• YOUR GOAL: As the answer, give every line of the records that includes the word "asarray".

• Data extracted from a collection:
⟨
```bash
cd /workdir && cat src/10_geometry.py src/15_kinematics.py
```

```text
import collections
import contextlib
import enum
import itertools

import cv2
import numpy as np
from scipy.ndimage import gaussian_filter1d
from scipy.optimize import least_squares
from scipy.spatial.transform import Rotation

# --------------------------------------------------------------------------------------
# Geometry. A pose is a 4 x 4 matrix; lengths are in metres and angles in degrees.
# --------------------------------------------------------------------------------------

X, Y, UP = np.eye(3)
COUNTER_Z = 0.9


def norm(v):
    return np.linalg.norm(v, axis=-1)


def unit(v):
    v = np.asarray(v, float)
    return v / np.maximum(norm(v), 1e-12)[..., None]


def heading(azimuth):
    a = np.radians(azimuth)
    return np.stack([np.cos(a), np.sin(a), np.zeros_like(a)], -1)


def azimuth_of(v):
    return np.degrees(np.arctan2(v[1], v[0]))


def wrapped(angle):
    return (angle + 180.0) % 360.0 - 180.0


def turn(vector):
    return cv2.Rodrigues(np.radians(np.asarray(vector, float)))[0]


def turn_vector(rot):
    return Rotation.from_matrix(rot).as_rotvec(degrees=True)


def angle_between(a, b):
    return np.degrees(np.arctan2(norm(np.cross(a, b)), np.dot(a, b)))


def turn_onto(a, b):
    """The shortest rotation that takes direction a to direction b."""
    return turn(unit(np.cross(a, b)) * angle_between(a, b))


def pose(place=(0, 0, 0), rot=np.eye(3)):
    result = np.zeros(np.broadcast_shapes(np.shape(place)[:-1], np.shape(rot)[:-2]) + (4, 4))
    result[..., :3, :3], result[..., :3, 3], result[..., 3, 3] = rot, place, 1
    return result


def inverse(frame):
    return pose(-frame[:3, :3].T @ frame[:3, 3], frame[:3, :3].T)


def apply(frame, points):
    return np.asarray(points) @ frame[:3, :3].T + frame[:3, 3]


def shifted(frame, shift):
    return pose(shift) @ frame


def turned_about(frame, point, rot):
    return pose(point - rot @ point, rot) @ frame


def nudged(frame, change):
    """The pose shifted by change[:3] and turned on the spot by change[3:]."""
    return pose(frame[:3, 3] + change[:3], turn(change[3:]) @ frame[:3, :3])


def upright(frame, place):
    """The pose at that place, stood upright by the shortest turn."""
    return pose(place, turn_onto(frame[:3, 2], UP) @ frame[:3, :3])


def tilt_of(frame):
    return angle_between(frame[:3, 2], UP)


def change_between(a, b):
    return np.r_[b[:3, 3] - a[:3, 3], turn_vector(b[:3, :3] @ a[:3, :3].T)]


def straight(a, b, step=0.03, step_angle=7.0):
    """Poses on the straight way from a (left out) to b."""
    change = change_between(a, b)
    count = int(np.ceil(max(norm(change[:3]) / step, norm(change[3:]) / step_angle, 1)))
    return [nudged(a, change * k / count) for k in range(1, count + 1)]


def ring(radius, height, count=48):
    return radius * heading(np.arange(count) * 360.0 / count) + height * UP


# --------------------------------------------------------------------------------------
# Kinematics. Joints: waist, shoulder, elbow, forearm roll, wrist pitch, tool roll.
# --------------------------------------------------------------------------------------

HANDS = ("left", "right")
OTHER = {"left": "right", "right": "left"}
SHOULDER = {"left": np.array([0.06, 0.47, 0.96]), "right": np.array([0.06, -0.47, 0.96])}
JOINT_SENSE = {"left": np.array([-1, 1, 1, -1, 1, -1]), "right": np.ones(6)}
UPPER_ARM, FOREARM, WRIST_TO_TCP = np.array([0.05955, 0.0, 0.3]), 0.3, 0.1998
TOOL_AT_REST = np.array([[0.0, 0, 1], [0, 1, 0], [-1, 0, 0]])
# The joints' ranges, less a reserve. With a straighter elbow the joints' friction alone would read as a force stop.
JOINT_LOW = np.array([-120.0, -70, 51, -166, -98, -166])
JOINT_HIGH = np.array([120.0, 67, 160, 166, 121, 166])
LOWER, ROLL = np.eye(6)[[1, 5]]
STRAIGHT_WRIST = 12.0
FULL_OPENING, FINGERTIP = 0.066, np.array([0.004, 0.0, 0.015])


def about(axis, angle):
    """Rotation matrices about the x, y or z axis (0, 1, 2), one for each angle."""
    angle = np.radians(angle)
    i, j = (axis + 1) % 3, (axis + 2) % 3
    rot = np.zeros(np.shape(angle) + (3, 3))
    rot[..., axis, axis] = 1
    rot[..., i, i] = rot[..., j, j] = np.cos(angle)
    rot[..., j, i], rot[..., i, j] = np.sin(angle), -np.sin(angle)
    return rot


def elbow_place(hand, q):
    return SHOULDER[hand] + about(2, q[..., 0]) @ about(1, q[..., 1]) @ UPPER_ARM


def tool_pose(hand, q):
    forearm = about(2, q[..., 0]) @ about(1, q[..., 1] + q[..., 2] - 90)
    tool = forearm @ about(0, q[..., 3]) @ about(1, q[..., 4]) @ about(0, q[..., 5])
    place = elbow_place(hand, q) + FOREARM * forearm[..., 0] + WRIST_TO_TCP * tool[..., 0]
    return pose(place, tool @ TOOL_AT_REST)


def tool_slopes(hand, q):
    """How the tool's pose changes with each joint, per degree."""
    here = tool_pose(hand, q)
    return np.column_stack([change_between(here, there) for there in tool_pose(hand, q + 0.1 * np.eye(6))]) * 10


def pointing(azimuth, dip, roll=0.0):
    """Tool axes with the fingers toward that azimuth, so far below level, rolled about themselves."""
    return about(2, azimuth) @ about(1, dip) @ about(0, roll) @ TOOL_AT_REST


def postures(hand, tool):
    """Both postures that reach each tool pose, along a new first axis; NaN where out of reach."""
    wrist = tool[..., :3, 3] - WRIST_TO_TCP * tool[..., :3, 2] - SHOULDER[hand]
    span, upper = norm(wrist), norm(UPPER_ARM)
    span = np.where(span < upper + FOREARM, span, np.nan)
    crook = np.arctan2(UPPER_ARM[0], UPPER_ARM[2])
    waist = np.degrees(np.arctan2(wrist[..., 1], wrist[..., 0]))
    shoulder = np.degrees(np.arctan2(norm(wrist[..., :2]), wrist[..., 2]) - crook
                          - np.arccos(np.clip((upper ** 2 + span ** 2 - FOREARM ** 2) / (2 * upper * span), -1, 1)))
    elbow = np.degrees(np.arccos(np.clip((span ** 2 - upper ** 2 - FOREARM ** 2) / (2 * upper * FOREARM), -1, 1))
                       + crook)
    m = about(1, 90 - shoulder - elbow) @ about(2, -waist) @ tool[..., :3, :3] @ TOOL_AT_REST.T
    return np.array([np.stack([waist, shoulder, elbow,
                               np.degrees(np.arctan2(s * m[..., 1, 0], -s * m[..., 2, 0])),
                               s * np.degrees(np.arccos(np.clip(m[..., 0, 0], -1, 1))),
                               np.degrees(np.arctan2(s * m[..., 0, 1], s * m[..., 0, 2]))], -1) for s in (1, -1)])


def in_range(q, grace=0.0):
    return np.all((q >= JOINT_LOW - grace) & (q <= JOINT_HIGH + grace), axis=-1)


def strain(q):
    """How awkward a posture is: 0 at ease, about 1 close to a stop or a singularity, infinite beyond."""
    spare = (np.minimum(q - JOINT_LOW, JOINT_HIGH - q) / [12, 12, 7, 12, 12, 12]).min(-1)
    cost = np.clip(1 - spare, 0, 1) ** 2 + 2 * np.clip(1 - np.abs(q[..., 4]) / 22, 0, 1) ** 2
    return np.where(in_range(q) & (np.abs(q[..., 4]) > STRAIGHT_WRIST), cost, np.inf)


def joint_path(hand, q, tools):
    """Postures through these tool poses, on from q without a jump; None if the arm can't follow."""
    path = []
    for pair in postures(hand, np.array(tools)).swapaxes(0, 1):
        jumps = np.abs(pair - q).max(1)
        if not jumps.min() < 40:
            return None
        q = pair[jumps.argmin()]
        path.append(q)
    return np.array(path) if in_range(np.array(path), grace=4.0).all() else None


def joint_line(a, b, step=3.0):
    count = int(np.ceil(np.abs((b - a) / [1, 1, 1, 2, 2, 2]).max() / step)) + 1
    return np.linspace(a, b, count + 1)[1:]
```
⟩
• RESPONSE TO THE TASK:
    v = np.asarray(v, float)
    return cv2.Rodrigues(np.radians(np.asarray(vector, float)))[0]
    return np.asarray(points) @ frame[:3, :3].T + frame[:3, 3]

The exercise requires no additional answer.